If your parents gave love in the same way to you and all of your siblings, then some of you are bound to feel unloved.  You each needed love in a different way 

That is why childhood experiences and memories can be so shockingly different within families.  We remember best when an experience makes us FEEL something, and we then carry that memory with us

So, if you didn’t feel loved as child, you will also struggle with receiving love as an adult.  Your fantasies about being loved may never meet reality
     

 

How can you fix this and feel truly loved and cherished?  

And, how can you ensure those you love feel loved and cherished by you?
 

Start with self reflection.  How do you express love to others?  This is likely the way you need to receive love, because it is what makes you feel secure.  That’s why you assume others need this, too.

What do YOU need to experience in order to feel loved?  There are 4 core elements in your love’s expression that are intrinsic to your ethics, principles, and values.  What are they?   

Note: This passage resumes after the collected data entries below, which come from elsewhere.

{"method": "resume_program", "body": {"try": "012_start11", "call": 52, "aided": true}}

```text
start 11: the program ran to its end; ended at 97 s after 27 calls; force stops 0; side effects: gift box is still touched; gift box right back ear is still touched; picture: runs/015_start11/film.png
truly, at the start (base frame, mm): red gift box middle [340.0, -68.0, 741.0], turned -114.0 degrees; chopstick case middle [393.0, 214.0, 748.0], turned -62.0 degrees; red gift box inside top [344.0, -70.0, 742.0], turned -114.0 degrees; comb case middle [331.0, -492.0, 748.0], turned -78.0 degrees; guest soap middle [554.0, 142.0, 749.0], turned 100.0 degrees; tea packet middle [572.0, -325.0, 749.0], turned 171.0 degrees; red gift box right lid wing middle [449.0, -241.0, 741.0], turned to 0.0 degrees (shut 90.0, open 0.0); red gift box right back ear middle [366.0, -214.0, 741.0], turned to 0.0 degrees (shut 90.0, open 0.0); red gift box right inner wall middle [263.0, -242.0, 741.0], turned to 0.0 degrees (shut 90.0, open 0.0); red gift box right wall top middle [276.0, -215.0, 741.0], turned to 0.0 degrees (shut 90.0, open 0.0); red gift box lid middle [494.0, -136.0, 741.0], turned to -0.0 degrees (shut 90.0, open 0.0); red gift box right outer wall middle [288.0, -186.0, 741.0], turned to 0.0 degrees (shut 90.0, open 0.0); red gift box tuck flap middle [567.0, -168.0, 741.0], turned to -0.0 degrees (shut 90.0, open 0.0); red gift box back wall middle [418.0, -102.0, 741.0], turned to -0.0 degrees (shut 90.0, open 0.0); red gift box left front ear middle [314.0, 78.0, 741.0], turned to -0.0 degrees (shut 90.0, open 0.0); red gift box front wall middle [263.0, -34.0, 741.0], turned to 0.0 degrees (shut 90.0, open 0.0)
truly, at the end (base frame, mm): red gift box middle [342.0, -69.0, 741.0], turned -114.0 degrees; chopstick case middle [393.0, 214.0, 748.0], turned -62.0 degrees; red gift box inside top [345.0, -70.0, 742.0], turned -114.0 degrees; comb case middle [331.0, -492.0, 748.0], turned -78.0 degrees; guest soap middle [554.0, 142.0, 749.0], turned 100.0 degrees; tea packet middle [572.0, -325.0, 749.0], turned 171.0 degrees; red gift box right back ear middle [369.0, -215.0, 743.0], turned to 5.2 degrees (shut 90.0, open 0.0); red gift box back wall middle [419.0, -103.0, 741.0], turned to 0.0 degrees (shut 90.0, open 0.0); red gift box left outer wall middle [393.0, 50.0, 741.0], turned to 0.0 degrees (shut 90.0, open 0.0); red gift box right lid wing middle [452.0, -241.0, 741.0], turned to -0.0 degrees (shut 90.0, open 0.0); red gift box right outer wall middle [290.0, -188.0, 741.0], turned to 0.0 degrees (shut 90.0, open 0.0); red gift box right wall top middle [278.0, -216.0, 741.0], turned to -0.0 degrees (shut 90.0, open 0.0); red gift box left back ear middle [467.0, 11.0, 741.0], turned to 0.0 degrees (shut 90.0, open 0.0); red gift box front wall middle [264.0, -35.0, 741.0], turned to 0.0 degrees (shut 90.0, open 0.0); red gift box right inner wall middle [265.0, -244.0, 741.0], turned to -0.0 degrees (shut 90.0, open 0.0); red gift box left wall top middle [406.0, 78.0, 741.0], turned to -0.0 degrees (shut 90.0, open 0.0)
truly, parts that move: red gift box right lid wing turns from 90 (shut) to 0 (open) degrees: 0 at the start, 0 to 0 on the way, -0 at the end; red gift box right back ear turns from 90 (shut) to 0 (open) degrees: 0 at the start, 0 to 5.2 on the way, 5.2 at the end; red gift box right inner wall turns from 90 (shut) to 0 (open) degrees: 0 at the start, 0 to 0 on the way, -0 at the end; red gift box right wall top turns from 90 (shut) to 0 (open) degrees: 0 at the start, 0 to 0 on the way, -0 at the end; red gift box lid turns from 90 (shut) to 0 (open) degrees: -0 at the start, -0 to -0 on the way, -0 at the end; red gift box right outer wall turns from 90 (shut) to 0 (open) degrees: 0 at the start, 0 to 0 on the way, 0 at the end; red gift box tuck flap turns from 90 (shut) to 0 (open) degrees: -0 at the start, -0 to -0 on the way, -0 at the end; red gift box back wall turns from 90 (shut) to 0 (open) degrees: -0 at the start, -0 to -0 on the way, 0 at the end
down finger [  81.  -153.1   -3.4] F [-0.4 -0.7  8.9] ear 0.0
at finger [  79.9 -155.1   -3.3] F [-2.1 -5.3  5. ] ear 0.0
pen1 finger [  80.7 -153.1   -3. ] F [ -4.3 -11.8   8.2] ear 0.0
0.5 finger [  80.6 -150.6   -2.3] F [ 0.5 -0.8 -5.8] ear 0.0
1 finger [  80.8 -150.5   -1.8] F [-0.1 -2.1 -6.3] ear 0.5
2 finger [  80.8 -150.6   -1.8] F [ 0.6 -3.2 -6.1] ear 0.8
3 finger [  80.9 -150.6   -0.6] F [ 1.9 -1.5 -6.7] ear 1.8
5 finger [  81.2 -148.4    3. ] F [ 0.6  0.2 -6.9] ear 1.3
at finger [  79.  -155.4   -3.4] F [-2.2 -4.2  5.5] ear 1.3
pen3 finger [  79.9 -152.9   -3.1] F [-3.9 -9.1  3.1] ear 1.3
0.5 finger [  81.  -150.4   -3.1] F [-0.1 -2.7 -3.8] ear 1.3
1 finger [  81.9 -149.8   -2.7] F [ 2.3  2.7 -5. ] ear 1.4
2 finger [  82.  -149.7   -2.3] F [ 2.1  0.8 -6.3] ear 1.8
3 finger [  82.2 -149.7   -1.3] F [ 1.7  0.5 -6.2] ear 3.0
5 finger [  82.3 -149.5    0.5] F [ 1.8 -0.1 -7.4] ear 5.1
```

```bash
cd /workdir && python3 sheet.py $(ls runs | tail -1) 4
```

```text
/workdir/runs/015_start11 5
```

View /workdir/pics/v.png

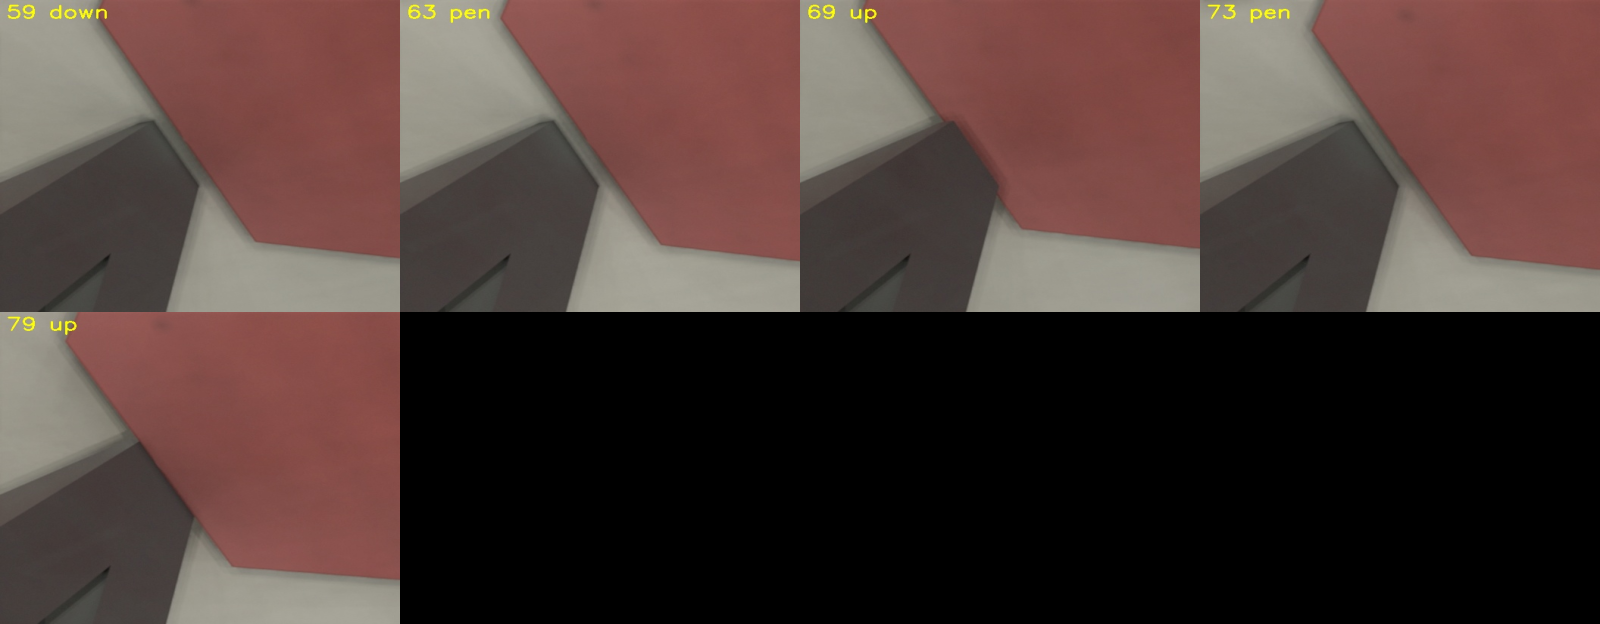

Make a list of the 4 main qualities/characteristics/expressions you need to experience in order to feel loved, cherished, valued, and secure.   Think of these elements as 4 chair legs underneath you.  They hold you solidly and comfortably in balance and feeling secure.  These are traits and love expressions you want to see within your partner

Here are a few ideas :

  • physical affection and verbal expressions of love
  • intimacy (willing to communicate deeply and honestly.  Feels safe when vulnerable)
  • integrity (honesty, monogamy, moral and ethical strength, willing to apologize when you are wrong, doing the right thing)
  • material security
  • loyalty
  • deep friendship, closeness and comfort
  • freedom to be yourself
  • being accepted just as you are
  • respect, admiration
  • freedom to have your own interests, hobbies, friends, activities, goals, etc
  • kind gestures and doing nice things
  • gallantry, being your hero, making you feel safe
  • sense of belonging


Once you have your list, ask your partner to define 4 elements he or she feels are most important in order to feel loved and secure.  Then share your lists with each other

People who have similar values and principles tend to have more deeply loving and respectful relationships because their ideals and needs are not in conflict.  The relationship has more balance because of this a strong footing
 
If your core needs are different, are you willing to give love in a way that your partner can feel it?  Is your partner willing to give you what you need?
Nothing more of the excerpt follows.